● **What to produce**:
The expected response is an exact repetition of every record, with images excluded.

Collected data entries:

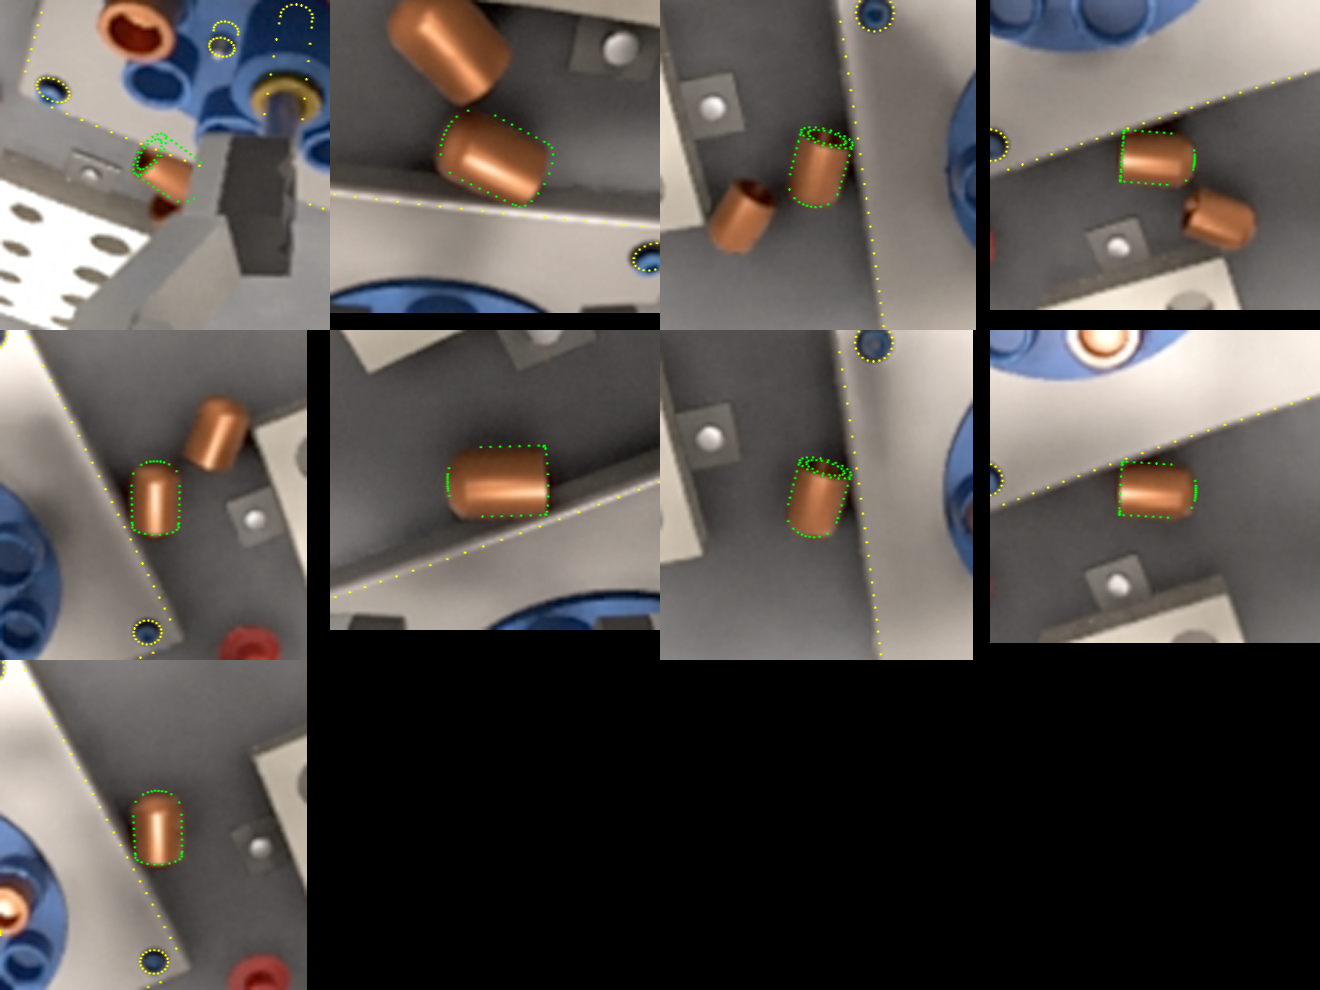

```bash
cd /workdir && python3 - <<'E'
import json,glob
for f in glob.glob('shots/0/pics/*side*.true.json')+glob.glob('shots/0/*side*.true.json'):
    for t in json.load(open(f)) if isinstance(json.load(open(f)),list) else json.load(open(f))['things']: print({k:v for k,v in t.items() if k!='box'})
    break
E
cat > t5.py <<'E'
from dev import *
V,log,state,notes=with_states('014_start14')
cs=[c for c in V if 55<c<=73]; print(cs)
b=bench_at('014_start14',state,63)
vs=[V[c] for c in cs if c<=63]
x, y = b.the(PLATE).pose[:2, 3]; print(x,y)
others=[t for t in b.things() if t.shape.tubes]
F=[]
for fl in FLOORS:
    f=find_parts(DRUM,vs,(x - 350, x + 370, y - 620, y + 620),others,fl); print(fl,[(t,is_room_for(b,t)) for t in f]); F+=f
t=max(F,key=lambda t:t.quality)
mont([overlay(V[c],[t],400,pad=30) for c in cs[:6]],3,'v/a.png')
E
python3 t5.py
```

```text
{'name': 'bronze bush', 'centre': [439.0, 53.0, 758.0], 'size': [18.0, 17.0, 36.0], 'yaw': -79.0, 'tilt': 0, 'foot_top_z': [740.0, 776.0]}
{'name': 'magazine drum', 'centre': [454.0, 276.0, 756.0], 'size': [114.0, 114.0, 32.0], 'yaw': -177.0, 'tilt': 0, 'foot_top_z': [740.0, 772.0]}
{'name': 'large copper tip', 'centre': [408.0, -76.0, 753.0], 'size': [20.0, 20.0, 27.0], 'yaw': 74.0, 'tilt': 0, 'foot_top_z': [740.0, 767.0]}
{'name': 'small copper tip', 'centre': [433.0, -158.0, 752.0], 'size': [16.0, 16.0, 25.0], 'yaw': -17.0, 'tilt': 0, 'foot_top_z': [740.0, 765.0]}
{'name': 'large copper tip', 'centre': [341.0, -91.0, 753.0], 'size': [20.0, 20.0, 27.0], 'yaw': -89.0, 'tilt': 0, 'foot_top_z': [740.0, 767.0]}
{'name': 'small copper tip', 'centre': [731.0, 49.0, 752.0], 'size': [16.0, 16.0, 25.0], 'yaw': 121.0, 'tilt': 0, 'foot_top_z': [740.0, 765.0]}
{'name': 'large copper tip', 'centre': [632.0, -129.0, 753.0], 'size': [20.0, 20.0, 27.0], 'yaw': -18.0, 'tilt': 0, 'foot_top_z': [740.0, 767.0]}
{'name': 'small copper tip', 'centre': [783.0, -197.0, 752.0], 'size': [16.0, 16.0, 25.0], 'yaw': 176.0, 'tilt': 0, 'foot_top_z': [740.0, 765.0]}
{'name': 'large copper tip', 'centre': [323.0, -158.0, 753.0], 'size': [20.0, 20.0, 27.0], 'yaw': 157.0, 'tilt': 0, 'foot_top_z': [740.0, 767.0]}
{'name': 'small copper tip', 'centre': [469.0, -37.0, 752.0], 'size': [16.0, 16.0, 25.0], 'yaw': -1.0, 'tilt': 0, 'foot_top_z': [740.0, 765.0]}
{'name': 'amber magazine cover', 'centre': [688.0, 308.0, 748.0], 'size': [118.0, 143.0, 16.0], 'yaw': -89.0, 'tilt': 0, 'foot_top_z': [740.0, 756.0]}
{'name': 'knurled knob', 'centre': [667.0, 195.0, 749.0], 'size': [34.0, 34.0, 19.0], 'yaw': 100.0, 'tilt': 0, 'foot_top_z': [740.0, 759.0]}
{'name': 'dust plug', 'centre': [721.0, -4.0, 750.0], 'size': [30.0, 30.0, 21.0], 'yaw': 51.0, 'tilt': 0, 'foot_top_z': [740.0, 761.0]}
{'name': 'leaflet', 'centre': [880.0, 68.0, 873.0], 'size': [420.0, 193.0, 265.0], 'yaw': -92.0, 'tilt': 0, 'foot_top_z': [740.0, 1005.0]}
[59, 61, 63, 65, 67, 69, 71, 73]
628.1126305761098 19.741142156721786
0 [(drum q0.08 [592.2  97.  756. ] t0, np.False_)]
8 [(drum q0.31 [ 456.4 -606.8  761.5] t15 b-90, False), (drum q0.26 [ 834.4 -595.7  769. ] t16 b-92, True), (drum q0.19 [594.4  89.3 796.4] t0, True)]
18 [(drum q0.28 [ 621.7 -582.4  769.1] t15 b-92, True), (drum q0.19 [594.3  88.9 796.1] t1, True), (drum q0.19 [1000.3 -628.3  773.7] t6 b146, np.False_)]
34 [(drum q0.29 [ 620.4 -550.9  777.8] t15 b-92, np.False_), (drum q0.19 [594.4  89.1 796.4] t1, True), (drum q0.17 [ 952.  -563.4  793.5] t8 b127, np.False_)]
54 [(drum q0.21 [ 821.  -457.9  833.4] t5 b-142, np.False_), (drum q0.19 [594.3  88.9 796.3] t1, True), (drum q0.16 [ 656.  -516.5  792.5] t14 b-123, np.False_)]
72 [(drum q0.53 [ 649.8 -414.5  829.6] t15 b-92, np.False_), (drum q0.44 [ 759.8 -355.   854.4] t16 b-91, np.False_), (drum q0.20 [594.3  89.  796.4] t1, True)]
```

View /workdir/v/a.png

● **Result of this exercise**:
```bash
cd /workdir && python3 - <<'E'
import json,glob
for f in glob.glob('shots/0/pics/*side*.true.json')+glob.glob('shots/0/*side*.true.json'):
    for t in json.load(open(f)) if isinstance(json.load(open(f)),list) else json.load(open(f))['things']: print({k:v for k,v in t.items() if k!='box'})
    break
E
cat > t5.py <<'E'
from dev import *
V,log,state,notes=with_states('014_start14')
cs=[c for c in V if 55<c<=73]; print(cs)
b=bench_at('014_start14',state,63)
vs=[V[c] for c in cs if c<=63]
x, y = b.the(PLATE).pose[:2, 3]; print(x,y)
others=[t for t in b.things() if t.shape.tubes]
F=[]
for fl in FLOORS:
    f=find_parts(DRUM,vs,(x - 350, x + 370, y - 620, y + 620),others,fl); print(fl,[(t,is_room_for(b,t)) for t in f]); F+=f
t=max(F,key=lambda t:t.quality)
mont([overlay(V[c],[t],400,pad=30) for c in cs[:6]],3,'v/a.png')
E
python3 t5.py
```

```text
{'name': 'bronze bush', 'centre': [439.0, 53.0, 758.0], 'size': [18.0, 17.0, 36.0], 'yaw': -79.0, 'tilt': 0, 'foot_top_z': [740.0, 776.0]}
{'name': 'magazine drum', 'centre': [454.0, 276.0, 756.0], 'size': [114.0, 114.0, 32.0], 'yaw': -177.0, 'tilt': 0, 'foot_top_z': [740.0, 772.0]}
{'name': 'large copper tip', 'centre': [408.0, -76.0, 753.0], 'size': [20.0, 20.0, 27.0], 'yaw': 74.0, 'tilt': 0, 'foot_top_z': [740.0, 767.0]}
{'name': 'small copper tip', 'centre': [433.0, -158.0, 752.0], 'size': [16.0, 16.0, 25.0], 'yaw': -17.0, 'tilt': 0, 'foot_top_z': [740.0, 765.0]}
{'name': 'large copper tip', 'centre': [341.0, -91.0, 753.0], 'size': [20.0, 20.0, 27.0], 'yaw': -89.0, 'tilt': 0, 'foot_top_z': [740.0, 767.0]}
{'name': 'small copper tip', 'centre': [731.0, 49.0, 752.0], 'size': [16.0, 16.0, 25.0], 'yaw': 121.0, 'tilt': 0, 'foot_top_z': [740.0, 765.0]}
{'name': 'large copper tip', 'centre': [632.0, -129.0, 753.0], 'size': [20.0, 20.0, 27.0], 'yaw': -18.0, 'tilt': 0, 'foot_top_z': [740.0, 767.0]}
{'name': 'small copper tip', 'centre': [783.0, -197.0, 752.0], 'size': [16.0, 16.0, 25.0], 'yaw': 176.0, 'tilt': 0, 'foot_top_z': [740.0, 765.0]}
{'name': 'large copper tip', 'centre': [323.0, -158.0, 753.0], 'size': [20.0, 20.0, 27.0], 'yaw': 157.0, 'tilt': 0, 'foot_top_z': [740.0, 767.0]}
{'name': 'small copper tip', 'centre': [469.0, -37.0, 752.0], 'size': [16.0, 16.0, 25.0], 'yaw': -1.0, 'tilt': 0, 'foot_top_z': [740.0, 765.0]}
{'name': 'amber magazine cover', 'centre': [688.0, 308.0, 748.0], 'size': [118.0, 143.0, 16.0], 'yaw': -89.0, 'tilt': 0, 'foot_top_z': [740.0, 756.0]}
{'name': 'knurled knob', 'centre': [667.0, 195.0, 749.0], 'size': [34.0, 34.0, 19.0], 'yaw': 100.0, 'tilt': 0, 'foot_top_z': [740.0, 759.0]}
{'name': 'dust plug', 'centre': [721.0, -4.0, 750.0], 'size': [30.0, 30.0, 21.0], 'yaw': 51.0, 'tilt': 0, 'foot_top_z': [740.0, 761.0]}
{'name': 'leaflet', 'centre': [880.0, 68.0, 873.0], 'size': [420.0, 193.0, 265.0], 'yaw': -92.0, 'tilt': 0, 'foot_top_z': [740.0, 1005.0]}
[59, 61, 63, 65, 67, 69, 71, 73]
628.1126305761098 19.741142156721786
0 [(drum q0.08 [592.2  97.  756. ] t0, np.False_)]
8 [(drum q0.31 [ 456.4 -606.8  761.5] t15 b-90, False), (drum q0.26 [ 834.4 -595.7  769. ] t16 b-92, True), (drum q0.19 [594.4  89.3 796.4] t0, True)]
18 [(drum q0.28 [ 621.7 -582.4  769.1] t15 b-92, True), (drum q0.19 [594.3  88.9 796.1] t1, True), (drum q0.19 [1000.3 -628.3  773.7] t6 b146, np.False_)]
34 [(drum q0.29 [ 620.4 -550.9  777.8] t15 b-92, np.False_), (drum q0.19 [594.4  89.1 796.4] t1, True), (drum q0.17 [ 952.  -563.4  793.5] t8 b127, np.False_)]
54 [(drum q0.21 [ 821.  -457.9  833.4] t5 b-142, np.False_), (drum q0.19 [594.3  88.9 796.3] t1, True), (drum q0.16 [ 656.  -516.5  792.5] t14 b-123, np.False_)]
72 [(drum q0.53 [ 649.8 -414.5  829.6] t15 b-92, np.False_), (drum q0.44 [ 759.8 -355.   854.4] t16 b-91, np.False_), (drum q0.20 [594.3  89.  796.4] t1, True)]
```

View /workdir/v/a.png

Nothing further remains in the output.